Je choisirais Claude Code pour un raisonnement profond sur un gros contexte, et Grok Build CLI quand je veux explorer plusieurs pistes en parallèle. La vraie différence n’est pas juste la qualité du code généré, c’est la façon dont chaque agent pense, découpe et fait avancer le travail.
Que font vraiment ces deux outils ?
Claude Code et Grok Build CLI sont deux agents de développement en ligne de commande capables de lire un codebase, proposer un plan, modifier des fichiers et exécuter des commandes.
CLI veut dire “Command Line Interface”, donc interface en ligne de commande. En clair, on parle à l’outil depuis le terminal, dans le contexte réel du projet, avec les fichiers, les dépendances, les tests, les scripts, parfois même les erreurs qui traînent depuis trois mois.
Leur objectif se ressemble beaucoup. Je leur donne une tâche, ils inspectent le projet, ils raisonnent, ils proposent une direction, puis ils touchent au code. La vraie différence, ce n’est pas la marque sur la boîte. C’est l’architecture de travail.

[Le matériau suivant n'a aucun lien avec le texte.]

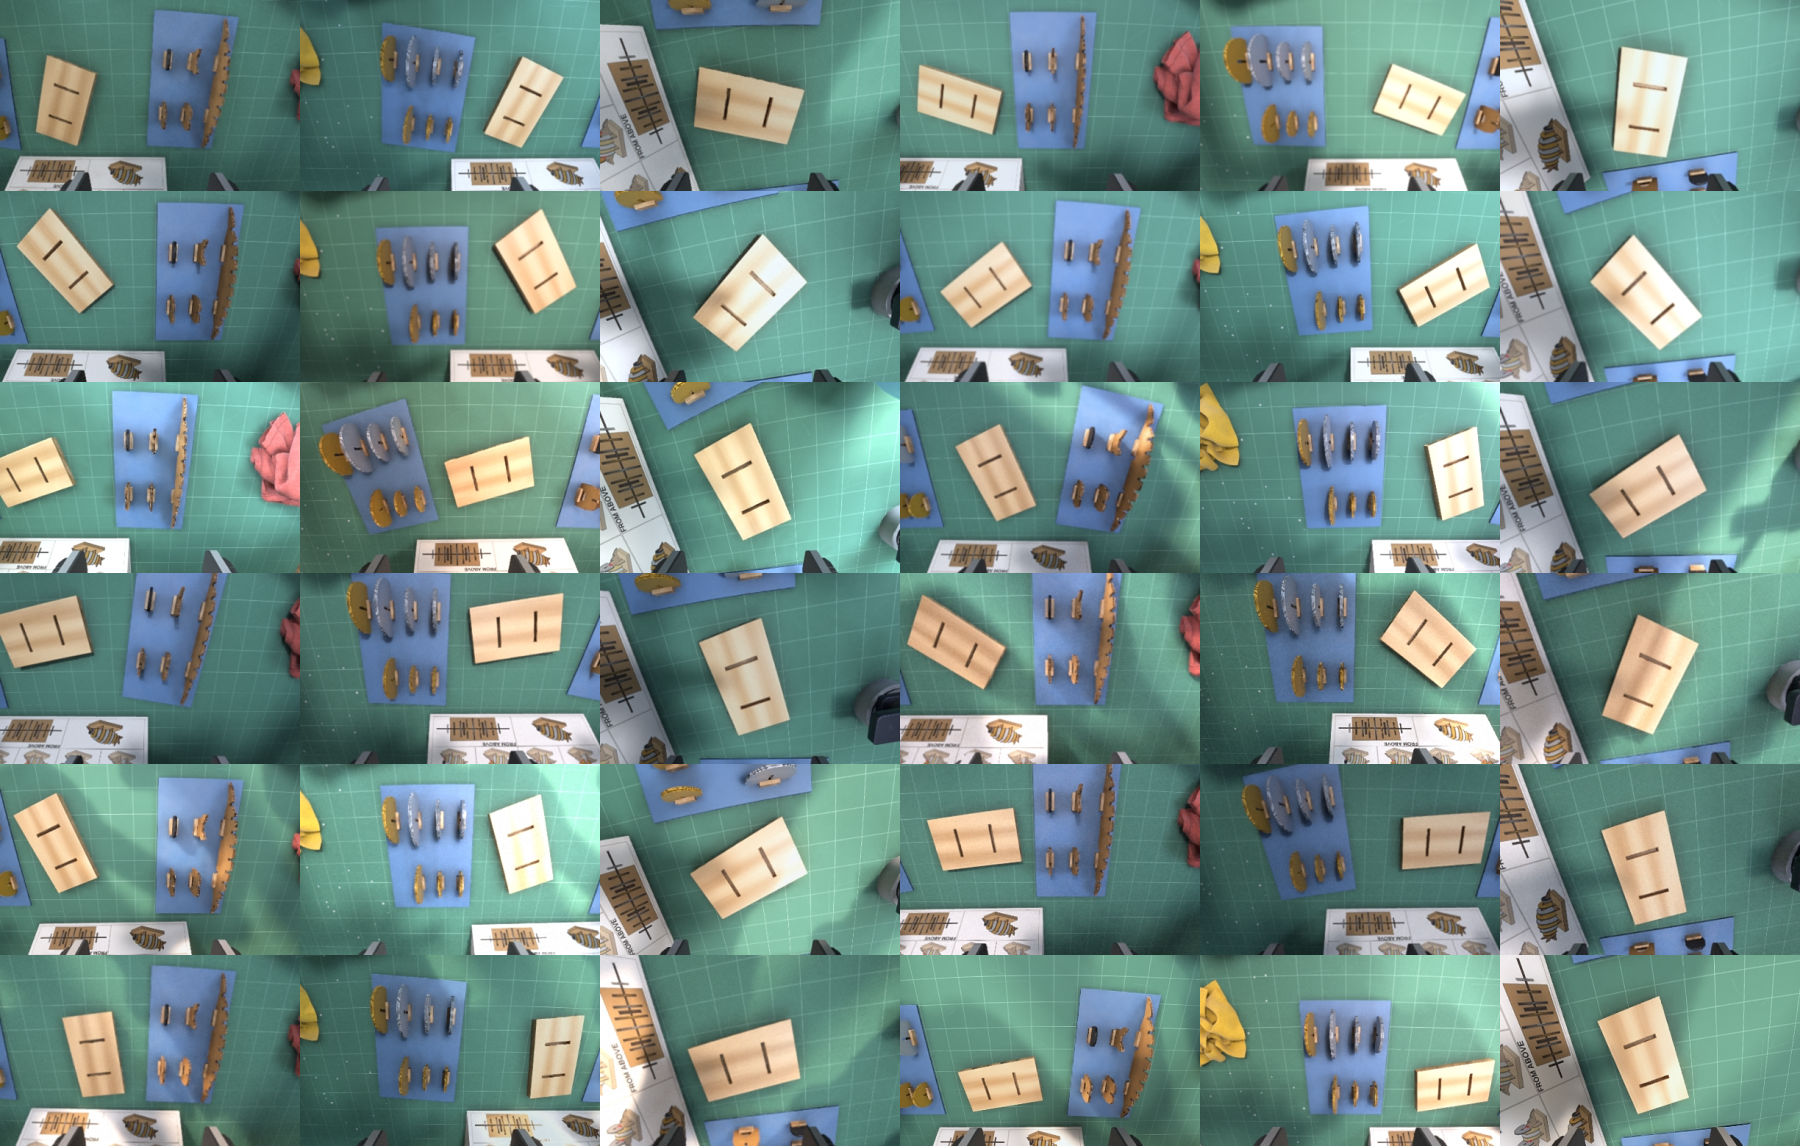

Claude Code fonctionne plutôt comme un passage profond. Il prend beaucoup de contexte, parfois jusqu’à 1M tokens selon l’offre et les capacités disponibles. Un token, c’est un morceau de texte que le modèle utilise pour “lire” et raisonner. Plus la fenêtre de contexte est grande, plus l’agent peut garder en tête de fichiers, de règles métier, de logs ou d’historique de discussion. Derrière, il planifie, il modifie, puis je valide.
Grok Build CLI part plutôt sur une logique distribuée. Il y a un agent coordinateur, et jusqu’à 8 sous-agents qui peuvent bosser en parallèle. Ça change la dynamique. On n’est plus seulement sur “un gros cerveau qui lit tout”, on est sur une équipe d’agents qui se répartit le travail.
| Outil | Logique principale | Ce que ça change pour moi |
| Claude Code | Lecture profonde, long contexte, planification, validation. | Je l’utilise quand j’ai besoin d’un raisonnement très cohérent sur un codebase ou une logique métier complexe. |
| Grok Build CLI | Agent coordinateur avec plusieurs sous-agents en parallèle. | Je le vois mieux sur des tâches larges, avec plusieurs zones du projet à analyser ou modifier en même temps. |
Sur un petit correctif, honnêtement, cette différence se voit peu. Une typo, un bug isolé, un test à ajuster, les deux peuvent faire le job. Sur une tâche large, c’est une autre histoire. Là, la manière de piloter l’agent change complètement.
Avec Claude Code, je vais plutôt cadrer le contexte, lui demander un plan propre, puis avancer avec des validations. Avec Grok Build CLI, je pense davantage en découpage de chantier. Quelles parties peuvent être explorées en parallèle ? Quels sous-sujets peuvent être traités sans se marcher dessus ? C’est là que la différence devient concrète.
Comment Grok Build CLI travaille ?
Grok Build CLI travaille comme une petite équipe coordonnée, avec un agent principal qui planifie, distribue, puis rassemble les résultats sous forme de diffs à relire.
Le flux se joue en trois temps. D’abord, l’agent coordinateur regarde le projet, comprend les fichiers importants, puis propose un plan numéroté. Ce plan doit être validé avant qu’il touche vraiment au code. J’aime bien ce point, parce que ça force à clarifier l’intention avant de lancer la machine.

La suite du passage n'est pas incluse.